What is it about salt that makes food so much more delicious? Perhaps it's the fact that it can reduce bitterness and bring out the sour, umami, and sweet flavors of our food. The addition of salty flavors to both sweet and savory foods truly does make everything taste better.

 

The problem is, eating too much salt can lead to a wide range of health problems, including hypertension, water retention, and organ strain. Sadly, a lot of the food we eat contains more sodium than is healthy. And, to top it off, we still add a lot of salt to our food.

 

But maybe the fact that you're over-salting your food has something to do with your genes—or so says a study out of the University of Kentucky College of Nursing.

 

The researchers in this study examined the eating habits of more than 400 people, 73% of them female, and with an average age of 51. All of the participants had two or more risk factors for heart disease.

 

In the course of the study, it was discovered that people with the TAS2R38 gene variant were the most likely to over-salt their food.

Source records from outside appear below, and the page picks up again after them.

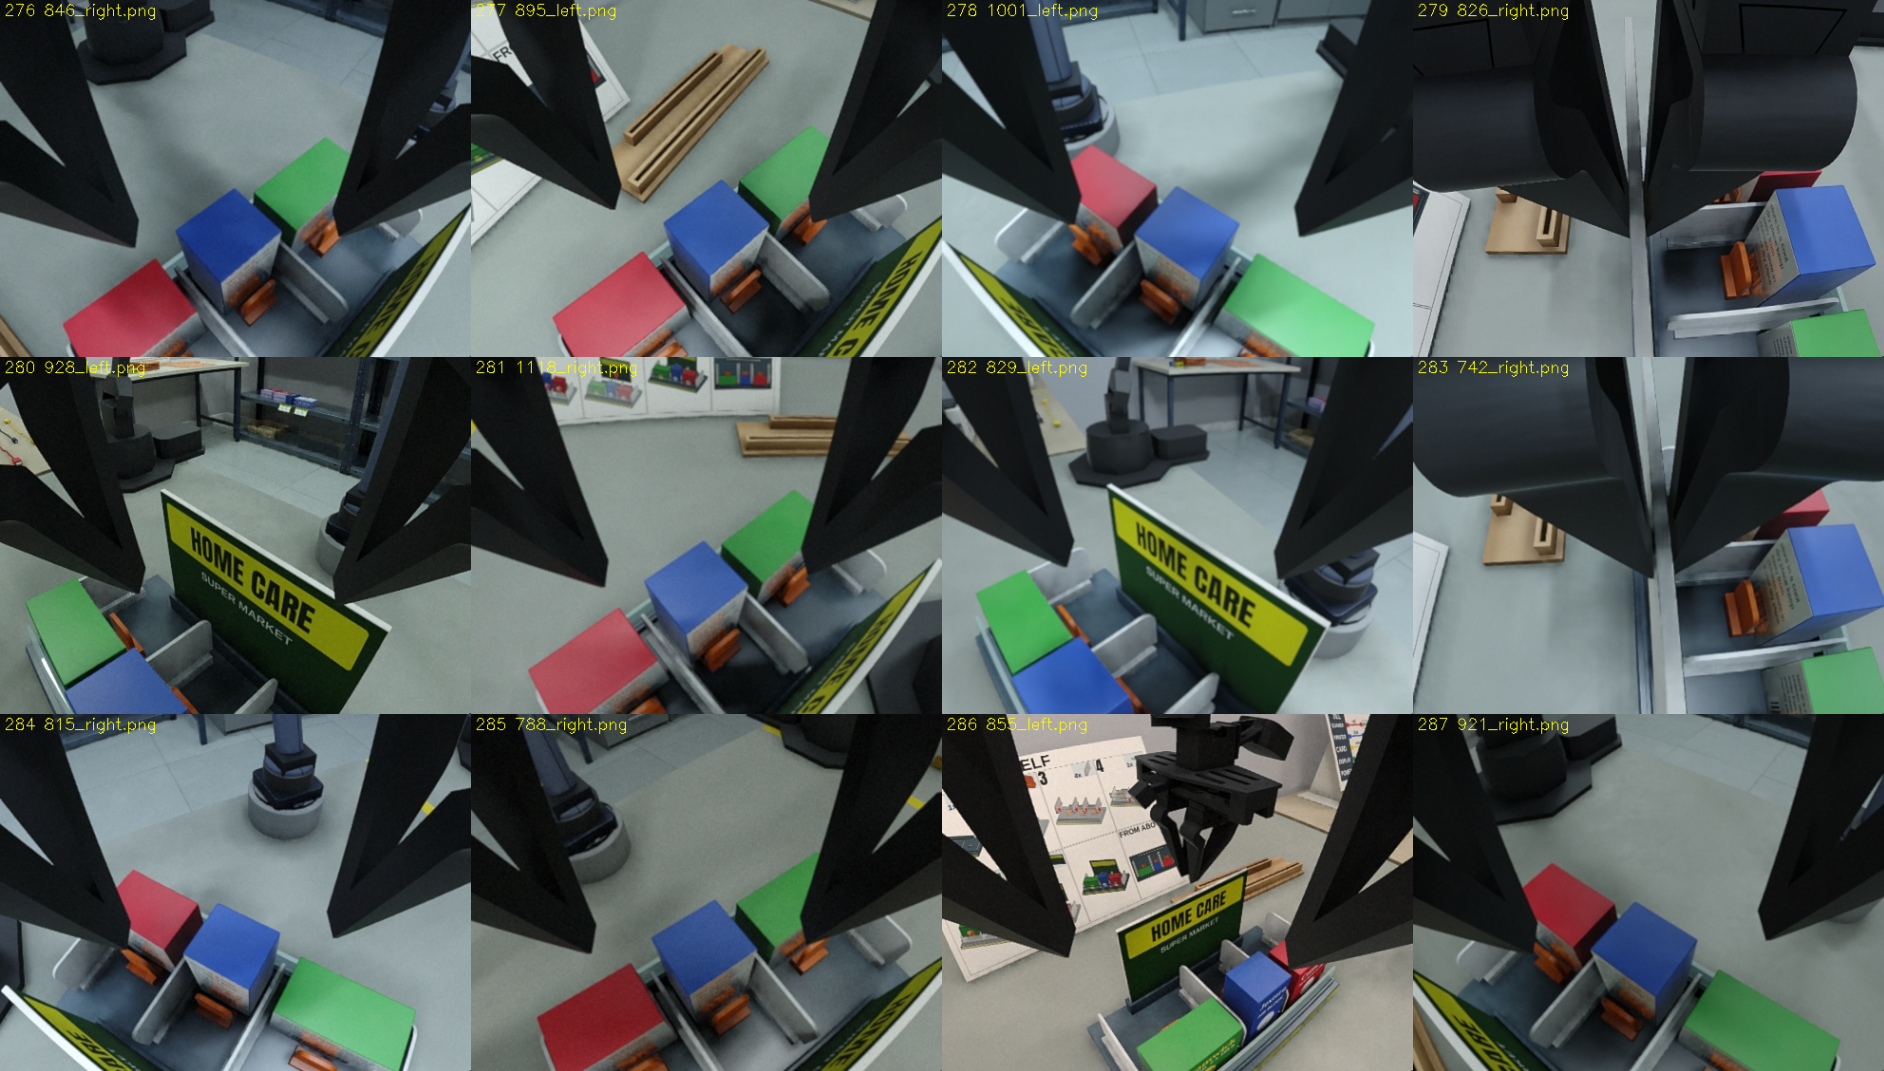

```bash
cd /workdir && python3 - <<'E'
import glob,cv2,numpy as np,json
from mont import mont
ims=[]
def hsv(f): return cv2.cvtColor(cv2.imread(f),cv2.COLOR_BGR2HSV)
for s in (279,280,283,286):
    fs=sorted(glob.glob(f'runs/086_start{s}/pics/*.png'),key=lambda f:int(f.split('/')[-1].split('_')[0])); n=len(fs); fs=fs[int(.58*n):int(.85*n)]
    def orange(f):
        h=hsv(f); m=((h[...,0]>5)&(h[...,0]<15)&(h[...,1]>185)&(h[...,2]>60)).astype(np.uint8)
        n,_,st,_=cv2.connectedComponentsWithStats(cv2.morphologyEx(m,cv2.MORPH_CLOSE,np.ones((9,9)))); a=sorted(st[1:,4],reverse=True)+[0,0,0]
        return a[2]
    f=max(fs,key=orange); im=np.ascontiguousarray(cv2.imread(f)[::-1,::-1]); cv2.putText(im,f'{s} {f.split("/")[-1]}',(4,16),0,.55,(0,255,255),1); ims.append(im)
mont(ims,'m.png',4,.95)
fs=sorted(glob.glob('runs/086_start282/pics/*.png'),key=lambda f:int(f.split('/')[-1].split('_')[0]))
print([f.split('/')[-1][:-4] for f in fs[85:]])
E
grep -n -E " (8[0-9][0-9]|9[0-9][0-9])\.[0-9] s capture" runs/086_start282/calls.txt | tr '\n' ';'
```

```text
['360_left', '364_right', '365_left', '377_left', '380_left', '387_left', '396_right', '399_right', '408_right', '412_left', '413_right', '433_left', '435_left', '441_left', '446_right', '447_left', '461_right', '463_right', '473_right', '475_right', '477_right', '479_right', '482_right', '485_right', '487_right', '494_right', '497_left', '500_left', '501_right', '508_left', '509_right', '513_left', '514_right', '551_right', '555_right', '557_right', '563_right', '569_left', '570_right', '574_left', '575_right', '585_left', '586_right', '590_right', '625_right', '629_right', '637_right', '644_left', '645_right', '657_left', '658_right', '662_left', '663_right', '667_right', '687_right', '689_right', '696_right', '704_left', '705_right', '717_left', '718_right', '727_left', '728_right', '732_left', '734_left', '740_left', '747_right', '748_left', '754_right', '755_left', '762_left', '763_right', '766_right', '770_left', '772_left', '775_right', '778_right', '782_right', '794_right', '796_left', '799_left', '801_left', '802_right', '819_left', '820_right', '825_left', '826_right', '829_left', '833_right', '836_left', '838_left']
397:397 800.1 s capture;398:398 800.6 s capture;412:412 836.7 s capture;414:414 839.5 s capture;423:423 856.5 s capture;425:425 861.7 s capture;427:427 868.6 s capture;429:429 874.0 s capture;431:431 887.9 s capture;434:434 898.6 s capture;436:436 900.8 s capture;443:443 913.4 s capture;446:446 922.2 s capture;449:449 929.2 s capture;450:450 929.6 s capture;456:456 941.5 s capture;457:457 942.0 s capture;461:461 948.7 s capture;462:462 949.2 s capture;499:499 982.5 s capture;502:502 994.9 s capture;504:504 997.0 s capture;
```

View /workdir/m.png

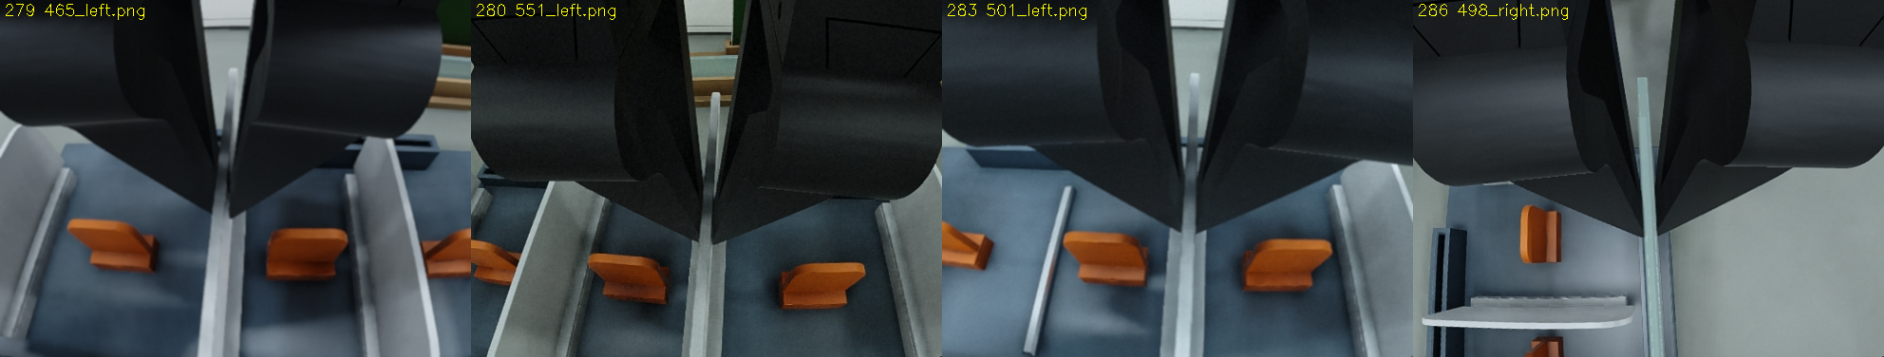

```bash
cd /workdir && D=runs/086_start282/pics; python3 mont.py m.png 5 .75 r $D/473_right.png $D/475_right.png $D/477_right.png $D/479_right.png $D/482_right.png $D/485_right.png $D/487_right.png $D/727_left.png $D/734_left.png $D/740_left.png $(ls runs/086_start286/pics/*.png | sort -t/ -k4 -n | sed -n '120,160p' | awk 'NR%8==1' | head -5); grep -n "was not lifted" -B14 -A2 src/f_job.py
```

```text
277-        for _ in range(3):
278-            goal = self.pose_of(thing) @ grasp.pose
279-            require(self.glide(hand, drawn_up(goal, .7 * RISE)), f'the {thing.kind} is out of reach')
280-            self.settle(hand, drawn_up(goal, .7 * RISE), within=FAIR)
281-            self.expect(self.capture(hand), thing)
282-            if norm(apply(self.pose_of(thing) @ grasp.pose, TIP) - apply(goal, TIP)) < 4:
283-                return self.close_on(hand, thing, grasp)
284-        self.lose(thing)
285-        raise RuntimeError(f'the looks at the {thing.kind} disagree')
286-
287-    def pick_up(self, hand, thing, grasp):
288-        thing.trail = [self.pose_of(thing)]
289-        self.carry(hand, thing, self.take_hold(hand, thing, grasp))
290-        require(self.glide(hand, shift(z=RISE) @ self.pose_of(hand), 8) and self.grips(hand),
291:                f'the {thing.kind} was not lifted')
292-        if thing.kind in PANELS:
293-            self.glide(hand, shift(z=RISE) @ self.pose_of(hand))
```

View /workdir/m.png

This gene is believed to enhance the perception of bitter flavors, and the fact that salt can reduce bitter flavors was one of the primary factors that contributed to their over-salting.

 

 

People who taste bitter flavors more intensely tend to enjoy the flavor of the salt more intensely as well. This led to their over-salting their food, increasing their sodium intake beyond safe or normal limits. Those with this specific gene variant often ate 190% of the daily recommended amount of salt.

 

Note: According to the AHA, the "ideal" is currently 1,500mg of salt (the maximum is 2,300mg) per day.

 

What's interesting about this study is the fact that it pinpoints a single contributing factor to higher salt intake. By identifying this gene variant, it gives healthcare professionals a clear understanding of why certain people tend to over-salt their food. Education can be tailored according to perception of taste, helping those with different taste preferences to choose the heart-healthy foods they can enjoy.

 

Reference:

1. Smith, Jennifer L., Steve Estus, Terry A. Lennie, Debra K. Moser, Misook L. Chung, Gia T. Mudd-Martin "TASR Genotype is Associated With Adherence to Dietary Sodium Recommendations in Adults With Cardiovascular Disease Risk Factors, Poster S3036", Univ of Kentucky, Lexington, KY, American Heart Association's Scientific Sessions 2016, November 12-16 in New Orleans, Louisiana.